Like most kids with “unconventional” names, I dreaded the first day of every school year. I squirmed in my chair as my new teacher went through the class register, and my stomach twisted when they tried to pronounce my full name: Priti Ubhayakar. I’d be sitting there thinking, “If the first name doesn’t get you, the last name will.” »

In my haste to get it over with, I interrupted the professor while he struggled – in an attempt to save everyone from embarrassment.

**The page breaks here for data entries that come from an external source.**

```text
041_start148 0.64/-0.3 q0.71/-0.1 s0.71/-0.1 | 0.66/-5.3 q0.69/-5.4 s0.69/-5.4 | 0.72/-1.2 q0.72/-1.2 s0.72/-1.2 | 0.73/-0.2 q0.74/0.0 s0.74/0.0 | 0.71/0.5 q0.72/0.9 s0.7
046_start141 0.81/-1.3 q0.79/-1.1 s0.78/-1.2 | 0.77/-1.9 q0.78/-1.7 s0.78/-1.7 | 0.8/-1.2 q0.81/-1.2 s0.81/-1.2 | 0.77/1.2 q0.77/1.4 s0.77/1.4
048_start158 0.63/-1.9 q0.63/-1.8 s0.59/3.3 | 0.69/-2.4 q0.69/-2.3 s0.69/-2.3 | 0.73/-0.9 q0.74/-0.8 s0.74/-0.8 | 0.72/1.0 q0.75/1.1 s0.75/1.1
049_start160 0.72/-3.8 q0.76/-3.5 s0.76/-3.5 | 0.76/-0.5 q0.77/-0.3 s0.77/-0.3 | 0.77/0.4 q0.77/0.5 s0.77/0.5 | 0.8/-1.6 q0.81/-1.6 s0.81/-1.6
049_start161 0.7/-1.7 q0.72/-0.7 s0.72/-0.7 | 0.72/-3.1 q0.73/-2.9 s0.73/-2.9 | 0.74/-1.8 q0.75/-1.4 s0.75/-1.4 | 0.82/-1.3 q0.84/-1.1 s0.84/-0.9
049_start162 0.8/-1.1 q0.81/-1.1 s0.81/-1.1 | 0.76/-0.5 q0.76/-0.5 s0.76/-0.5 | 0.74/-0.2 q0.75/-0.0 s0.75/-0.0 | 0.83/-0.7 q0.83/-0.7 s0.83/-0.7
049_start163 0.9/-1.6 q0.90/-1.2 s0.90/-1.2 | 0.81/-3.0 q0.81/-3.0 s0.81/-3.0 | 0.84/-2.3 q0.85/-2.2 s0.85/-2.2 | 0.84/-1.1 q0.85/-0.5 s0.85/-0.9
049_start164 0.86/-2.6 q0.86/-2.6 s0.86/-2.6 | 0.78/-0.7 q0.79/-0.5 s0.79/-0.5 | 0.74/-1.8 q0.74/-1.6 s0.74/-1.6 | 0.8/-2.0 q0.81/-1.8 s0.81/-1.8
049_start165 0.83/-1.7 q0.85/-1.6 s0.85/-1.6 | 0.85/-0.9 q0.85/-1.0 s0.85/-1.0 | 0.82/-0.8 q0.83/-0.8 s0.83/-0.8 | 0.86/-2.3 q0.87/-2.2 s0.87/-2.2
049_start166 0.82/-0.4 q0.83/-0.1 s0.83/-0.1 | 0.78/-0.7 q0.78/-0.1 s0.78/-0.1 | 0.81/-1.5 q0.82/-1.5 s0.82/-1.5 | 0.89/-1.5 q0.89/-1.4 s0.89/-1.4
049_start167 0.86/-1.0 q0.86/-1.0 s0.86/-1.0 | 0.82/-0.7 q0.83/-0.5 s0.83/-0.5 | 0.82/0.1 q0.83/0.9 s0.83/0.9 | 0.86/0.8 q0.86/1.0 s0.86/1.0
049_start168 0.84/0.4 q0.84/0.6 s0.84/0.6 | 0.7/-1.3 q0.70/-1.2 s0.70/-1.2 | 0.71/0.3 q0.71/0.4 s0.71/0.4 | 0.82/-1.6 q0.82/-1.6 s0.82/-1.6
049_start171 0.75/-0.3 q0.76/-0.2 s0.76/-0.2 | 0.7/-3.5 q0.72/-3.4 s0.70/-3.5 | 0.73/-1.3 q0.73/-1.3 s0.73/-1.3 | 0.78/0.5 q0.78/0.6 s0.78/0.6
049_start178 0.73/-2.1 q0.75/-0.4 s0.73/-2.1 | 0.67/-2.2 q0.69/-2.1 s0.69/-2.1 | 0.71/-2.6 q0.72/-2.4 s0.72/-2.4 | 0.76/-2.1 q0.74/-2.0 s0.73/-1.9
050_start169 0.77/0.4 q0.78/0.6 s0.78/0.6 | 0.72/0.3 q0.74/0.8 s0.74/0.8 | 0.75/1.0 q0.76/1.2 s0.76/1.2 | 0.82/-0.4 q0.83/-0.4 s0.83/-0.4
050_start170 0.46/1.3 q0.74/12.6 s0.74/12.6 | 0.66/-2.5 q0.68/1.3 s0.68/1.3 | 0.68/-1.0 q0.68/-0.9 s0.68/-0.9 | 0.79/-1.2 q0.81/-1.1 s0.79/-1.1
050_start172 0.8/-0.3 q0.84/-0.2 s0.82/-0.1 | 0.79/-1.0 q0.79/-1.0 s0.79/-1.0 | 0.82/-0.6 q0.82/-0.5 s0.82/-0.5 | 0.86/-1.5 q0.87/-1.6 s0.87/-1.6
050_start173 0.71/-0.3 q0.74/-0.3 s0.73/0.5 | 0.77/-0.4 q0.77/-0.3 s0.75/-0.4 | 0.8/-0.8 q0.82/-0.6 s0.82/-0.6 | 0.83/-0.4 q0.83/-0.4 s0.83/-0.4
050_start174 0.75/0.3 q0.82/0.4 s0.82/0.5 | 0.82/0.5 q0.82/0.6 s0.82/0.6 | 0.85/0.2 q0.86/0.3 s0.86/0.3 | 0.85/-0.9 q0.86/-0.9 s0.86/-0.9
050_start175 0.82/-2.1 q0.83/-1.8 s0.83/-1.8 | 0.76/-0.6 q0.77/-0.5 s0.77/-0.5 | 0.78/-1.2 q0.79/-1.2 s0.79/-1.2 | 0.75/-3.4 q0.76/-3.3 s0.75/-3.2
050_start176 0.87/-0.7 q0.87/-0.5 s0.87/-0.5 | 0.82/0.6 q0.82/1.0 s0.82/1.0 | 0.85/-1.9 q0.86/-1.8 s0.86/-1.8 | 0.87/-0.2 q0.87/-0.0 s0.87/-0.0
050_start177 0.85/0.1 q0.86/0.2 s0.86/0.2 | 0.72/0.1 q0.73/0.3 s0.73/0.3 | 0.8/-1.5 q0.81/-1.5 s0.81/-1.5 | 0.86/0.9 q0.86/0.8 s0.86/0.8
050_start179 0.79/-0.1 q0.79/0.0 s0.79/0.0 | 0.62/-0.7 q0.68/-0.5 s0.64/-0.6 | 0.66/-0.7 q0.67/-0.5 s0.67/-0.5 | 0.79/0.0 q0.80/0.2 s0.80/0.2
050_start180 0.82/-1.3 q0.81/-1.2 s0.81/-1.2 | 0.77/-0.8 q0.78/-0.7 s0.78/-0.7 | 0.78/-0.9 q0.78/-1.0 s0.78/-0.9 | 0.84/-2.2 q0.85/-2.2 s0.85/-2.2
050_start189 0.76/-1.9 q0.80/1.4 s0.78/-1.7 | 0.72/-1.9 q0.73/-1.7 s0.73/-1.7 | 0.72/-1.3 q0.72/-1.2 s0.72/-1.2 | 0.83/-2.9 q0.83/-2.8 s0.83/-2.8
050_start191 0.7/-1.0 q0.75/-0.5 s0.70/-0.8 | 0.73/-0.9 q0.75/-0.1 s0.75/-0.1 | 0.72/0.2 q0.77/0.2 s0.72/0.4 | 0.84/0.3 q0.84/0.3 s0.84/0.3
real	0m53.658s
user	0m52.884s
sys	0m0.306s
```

In elementary school, most teachers and friends just called me “pretty.”

I was so ashamed of my name that I never thought to correct it. I hated it, especially because I was teased. “Pretty? You’re not very pretty. Rather ugly, I’d say.”

Priti with her brother Kiran, at primary school in 1986. Photography: Courtesy of Priti Ubhayakar

The word “pretty” followed me everywhere until we moved from the UK to the US in the mid-90s. There, things got even more complicated. When people asked me my name, I never knew what to say. If I said “pretty” in my English accent, they would try to imitate it, repeating it to me in my accent. If I said “pretty” with an American accent, it sounded even worse.

I shook when I walked into a room full of new people. Knowing I would have to show up, I wanted the ground to swallow me up. Over time, however, I developed a strategy: I would stay quiet and let my American friends do the introductions for me. It worked wonderfully.

The problem followed me throughout college, every time I ordered from Starbucks and even corporate America. Over the years I have been variously called ‘Perdy’, ‘Petri’ and ‘Prit the Brit’ (the latter of which at least made me laugh).

I thought I would be stuck with this problem for the rest of my life, but something remarkable happened. In 2004, after traveling the United States and Europe, I found a job in Mumbai, India. On my first day, I walked into the office and, with my usual trepidation, stuck out my hand to introduce myself.

My boss shook my hand in welcome and said, “Hey, Priti. » She pronounced it perfectly, as it should be said: “Pree-thi”. I did a double take. I was fully prepared to undergo my usual dance of nerves, and suddenly I didn’t have to.

From that moment on, everywhere I turned in India, I would hear my name pronounced the same way my family had pronounced it my entire life. My name rolled off my tongue while I was making reservations at restaurants. I casually exchanged names with our local merchant, always eager to speak directly to customers.

The sound of my own name was music to my ears. I let it resonate around me, providing a sense of comfort I hadn’t realized I was missing.

During my time in India, I was surrounded by people who gave my name the respect I had never given it myself. I didn’t have to be ashamed of the name my parents had given me with so much affection. I was able to let go of the previously unshakeable feeling that something was wrong with my name – and, in turn, that something was wrong with me.

My name used to be a symbol of all the distorted feelings I had about being Indian and growing up in England and then living in the United States. A year and a half later, I left India and returned to the United States, but my experiences in Mumbai had hardened me. I had new confidence when it came to introducing myself with the correct pronunciation.

Even though it’s been over 20 years since I last set foot in the Mumbai office, this little exchange with my boss made me stronger in a way I didn’t expect. Now I make references to my Indian heritage that feel natural and meaningful to me. I let people into my life without hiding behind the insecurities I once had. I also do my best to pronounce other people’s names correctly, even if it takes a few tries.

Now, when I walk into a room, I no longer look for others to introduce me. I hold out my hand and say, “Hi, my name is Priti. » I now know that there is something about hearing and saying your own name out loud that can transform your self-esteem.